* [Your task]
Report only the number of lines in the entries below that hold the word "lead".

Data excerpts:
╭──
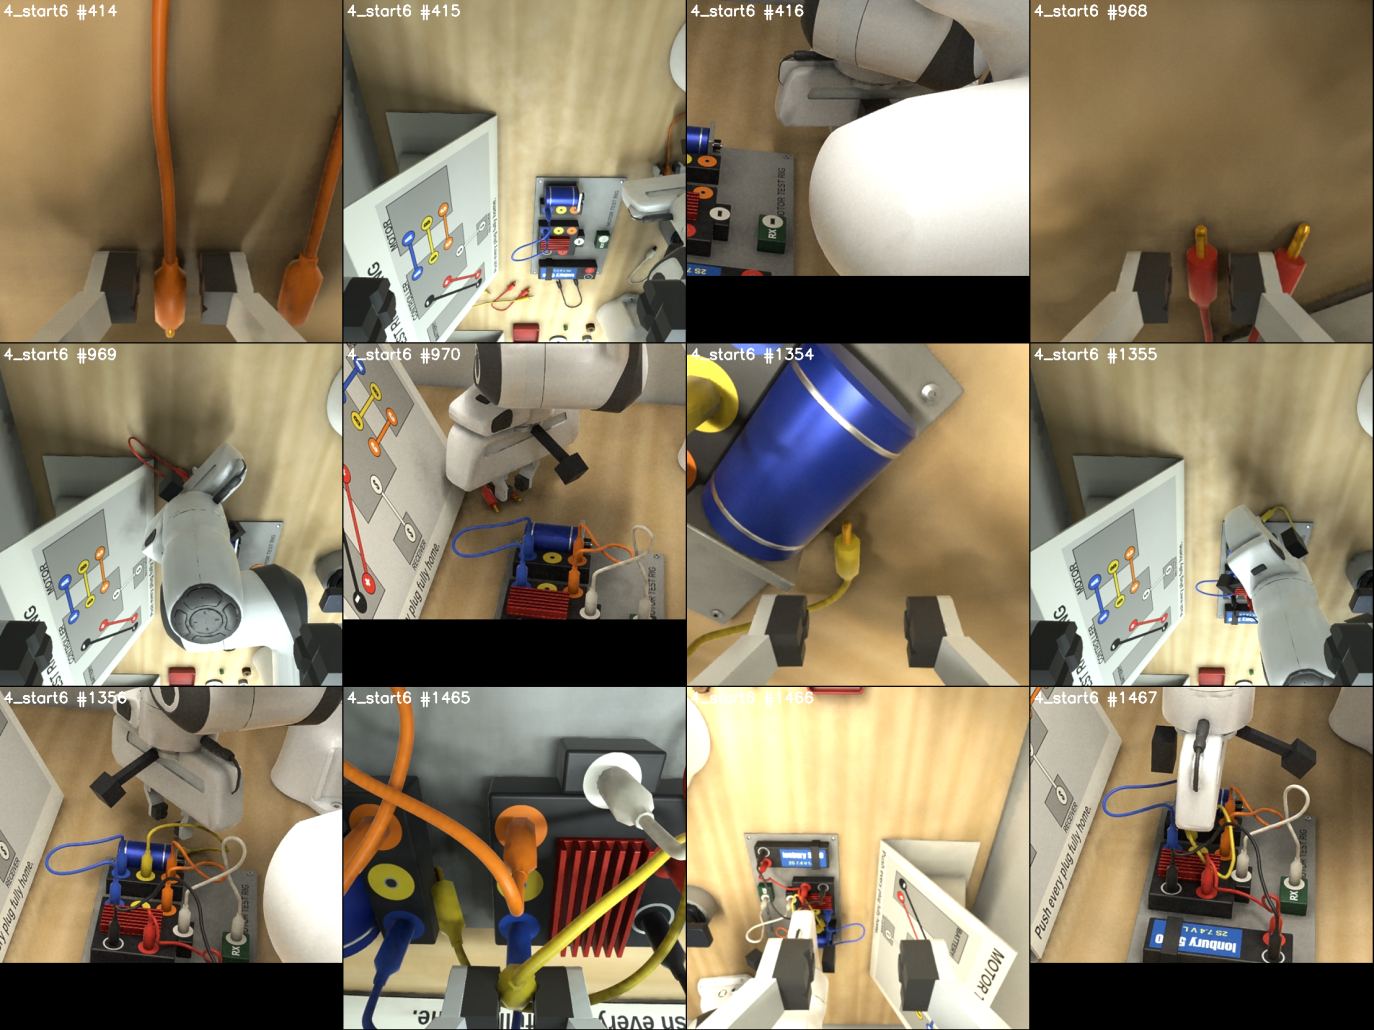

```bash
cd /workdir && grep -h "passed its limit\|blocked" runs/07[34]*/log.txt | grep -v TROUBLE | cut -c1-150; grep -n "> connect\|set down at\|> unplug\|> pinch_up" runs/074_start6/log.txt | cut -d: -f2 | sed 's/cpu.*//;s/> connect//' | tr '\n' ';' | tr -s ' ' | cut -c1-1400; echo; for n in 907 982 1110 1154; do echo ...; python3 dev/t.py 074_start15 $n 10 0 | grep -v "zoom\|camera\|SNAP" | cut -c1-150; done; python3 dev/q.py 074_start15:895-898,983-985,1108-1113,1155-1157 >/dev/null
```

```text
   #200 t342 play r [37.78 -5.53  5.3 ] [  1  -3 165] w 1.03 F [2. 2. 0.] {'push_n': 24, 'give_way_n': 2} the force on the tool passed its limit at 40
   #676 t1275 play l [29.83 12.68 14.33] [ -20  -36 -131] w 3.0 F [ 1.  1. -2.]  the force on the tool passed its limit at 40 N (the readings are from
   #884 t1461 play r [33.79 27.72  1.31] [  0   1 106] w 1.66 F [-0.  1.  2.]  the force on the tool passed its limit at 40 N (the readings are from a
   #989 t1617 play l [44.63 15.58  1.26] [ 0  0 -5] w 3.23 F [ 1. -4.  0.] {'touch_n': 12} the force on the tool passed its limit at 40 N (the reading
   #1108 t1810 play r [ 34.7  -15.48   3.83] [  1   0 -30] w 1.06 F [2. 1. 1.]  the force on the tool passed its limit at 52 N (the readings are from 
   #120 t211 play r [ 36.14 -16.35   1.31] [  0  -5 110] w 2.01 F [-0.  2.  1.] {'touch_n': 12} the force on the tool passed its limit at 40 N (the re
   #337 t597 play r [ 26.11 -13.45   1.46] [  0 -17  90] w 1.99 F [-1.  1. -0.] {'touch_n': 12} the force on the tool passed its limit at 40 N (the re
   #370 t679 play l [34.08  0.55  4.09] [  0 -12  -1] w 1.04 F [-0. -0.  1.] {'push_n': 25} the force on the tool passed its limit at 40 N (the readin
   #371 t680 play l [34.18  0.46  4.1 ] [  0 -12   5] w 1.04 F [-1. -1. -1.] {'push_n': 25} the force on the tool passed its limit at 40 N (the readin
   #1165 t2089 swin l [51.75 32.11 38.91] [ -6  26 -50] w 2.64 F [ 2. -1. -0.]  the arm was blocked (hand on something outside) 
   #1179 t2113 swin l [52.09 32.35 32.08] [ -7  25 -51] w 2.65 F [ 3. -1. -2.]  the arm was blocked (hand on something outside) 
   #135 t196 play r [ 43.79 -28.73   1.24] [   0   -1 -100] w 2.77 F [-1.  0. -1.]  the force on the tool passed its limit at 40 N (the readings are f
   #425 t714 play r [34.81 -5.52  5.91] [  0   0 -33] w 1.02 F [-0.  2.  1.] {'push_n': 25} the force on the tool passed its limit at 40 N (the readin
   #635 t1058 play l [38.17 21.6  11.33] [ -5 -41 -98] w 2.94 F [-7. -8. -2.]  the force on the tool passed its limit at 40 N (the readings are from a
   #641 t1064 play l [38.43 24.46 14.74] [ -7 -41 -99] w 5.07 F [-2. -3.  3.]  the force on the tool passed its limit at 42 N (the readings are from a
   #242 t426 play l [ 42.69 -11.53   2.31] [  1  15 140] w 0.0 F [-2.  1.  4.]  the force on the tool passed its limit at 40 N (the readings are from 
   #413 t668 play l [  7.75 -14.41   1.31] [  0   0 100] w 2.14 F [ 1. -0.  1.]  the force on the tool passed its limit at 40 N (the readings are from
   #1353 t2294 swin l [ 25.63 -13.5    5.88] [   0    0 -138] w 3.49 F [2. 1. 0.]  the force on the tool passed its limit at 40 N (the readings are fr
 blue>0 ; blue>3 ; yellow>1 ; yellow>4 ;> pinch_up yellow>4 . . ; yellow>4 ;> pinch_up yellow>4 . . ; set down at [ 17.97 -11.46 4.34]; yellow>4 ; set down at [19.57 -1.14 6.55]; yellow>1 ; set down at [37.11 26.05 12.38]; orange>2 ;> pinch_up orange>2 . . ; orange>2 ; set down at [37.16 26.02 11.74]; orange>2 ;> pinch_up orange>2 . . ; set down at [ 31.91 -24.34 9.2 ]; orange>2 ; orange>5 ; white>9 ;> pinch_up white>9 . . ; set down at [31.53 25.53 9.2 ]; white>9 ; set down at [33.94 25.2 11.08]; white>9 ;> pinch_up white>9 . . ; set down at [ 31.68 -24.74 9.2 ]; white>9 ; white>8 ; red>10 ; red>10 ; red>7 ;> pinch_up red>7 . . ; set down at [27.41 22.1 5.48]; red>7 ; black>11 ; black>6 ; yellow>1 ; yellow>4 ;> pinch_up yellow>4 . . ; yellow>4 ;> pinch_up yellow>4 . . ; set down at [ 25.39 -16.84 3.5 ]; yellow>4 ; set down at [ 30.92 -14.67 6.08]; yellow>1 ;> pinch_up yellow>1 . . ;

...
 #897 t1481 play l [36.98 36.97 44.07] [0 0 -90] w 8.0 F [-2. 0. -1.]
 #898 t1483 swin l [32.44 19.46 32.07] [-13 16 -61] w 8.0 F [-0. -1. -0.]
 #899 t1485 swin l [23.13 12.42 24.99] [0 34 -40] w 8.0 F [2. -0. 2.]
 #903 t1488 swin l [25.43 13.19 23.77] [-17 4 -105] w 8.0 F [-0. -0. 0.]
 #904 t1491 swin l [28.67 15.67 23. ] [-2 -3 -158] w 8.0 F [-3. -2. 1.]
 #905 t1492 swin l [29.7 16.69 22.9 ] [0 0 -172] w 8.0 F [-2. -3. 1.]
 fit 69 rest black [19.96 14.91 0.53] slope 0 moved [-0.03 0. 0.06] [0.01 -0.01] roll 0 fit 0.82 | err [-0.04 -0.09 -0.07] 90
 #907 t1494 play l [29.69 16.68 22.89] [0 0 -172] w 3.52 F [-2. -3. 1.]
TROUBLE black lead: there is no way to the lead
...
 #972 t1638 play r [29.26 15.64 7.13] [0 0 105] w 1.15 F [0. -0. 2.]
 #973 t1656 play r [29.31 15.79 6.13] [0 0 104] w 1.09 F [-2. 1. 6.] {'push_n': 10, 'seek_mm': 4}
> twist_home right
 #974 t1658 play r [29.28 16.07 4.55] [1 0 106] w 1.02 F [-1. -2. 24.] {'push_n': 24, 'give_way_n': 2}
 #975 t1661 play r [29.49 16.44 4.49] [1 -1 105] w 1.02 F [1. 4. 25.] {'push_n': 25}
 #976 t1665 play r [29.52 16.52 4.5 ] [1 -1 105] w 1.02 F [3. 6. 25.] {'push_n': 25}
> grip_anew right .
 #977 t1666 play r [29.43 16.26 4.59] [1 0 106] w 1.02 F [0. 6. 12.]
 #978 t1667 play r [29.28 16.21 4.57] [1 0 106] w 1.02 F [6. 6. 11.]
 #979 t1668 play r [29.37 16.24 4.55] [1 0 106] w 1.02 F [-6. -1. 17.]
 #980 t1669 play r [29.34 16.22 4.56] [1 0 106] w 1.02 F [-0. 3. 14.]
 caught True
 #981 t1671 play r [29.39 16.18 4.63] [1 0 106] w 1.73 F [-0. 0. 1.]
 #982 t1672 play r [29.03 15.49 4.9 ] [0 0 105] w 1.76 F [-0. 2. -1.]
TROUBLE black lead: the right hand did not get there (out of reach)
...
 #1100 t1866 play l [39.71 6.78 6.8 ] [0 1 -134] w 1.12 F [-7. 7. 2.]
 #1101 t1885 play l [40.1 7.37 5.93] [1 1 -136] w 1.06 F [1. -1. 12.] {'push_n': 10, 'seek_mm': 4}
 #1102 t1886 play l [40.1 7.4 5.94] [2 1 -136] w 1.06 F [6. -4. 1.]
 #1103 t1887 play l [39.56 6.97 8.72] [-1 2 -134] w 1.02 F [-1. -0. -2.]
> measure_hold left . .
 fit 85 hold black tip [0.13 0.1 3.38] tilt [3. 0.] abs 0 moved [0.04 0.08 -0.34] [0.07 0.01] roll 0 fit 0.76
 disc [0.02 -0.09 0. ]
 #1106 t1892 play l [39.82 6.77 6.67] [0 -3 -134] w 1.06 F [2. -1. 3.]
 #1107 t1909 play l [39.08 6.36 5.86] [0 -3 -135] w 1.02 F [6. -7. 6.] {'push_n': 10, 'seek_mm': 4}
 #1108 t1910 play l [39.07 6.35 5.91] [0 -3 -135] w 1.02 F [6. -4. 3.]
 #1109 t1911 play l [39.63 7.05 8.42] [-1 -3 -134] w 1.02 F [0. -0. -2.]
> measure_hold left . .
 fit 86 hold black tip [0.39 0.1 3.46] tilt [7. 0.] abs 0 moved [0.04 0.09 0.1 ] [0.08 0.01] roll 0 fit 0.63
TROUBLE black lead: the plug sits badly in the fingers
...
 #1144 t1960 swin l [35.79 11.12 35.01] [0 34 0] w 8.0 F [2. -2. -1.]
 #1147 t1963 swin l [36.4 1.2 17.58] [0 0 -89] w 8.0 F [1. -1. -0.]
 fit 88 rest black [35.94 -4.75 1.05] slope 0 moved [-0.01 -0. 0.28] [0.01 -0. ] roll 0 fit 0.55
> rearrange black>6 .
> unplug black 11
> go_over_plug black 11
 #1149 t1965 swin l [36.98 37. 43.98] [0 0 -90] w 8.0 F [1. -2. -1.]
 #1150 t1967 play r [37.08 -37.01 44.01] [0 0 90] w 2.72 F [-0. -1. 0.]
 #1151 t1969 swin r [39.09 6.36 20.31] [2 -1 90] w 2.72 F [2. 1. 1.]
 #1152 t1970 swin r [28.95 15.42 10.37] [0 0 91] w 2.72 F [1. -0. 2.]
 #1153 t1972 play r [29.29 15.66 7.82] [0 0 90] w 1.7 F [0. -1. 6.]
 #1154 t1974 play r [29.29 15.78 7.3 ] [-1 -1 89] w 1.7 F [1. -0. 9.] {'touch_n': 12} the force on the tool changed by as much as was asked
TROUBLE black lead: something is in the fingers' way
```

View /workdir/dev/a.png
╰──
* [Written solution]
4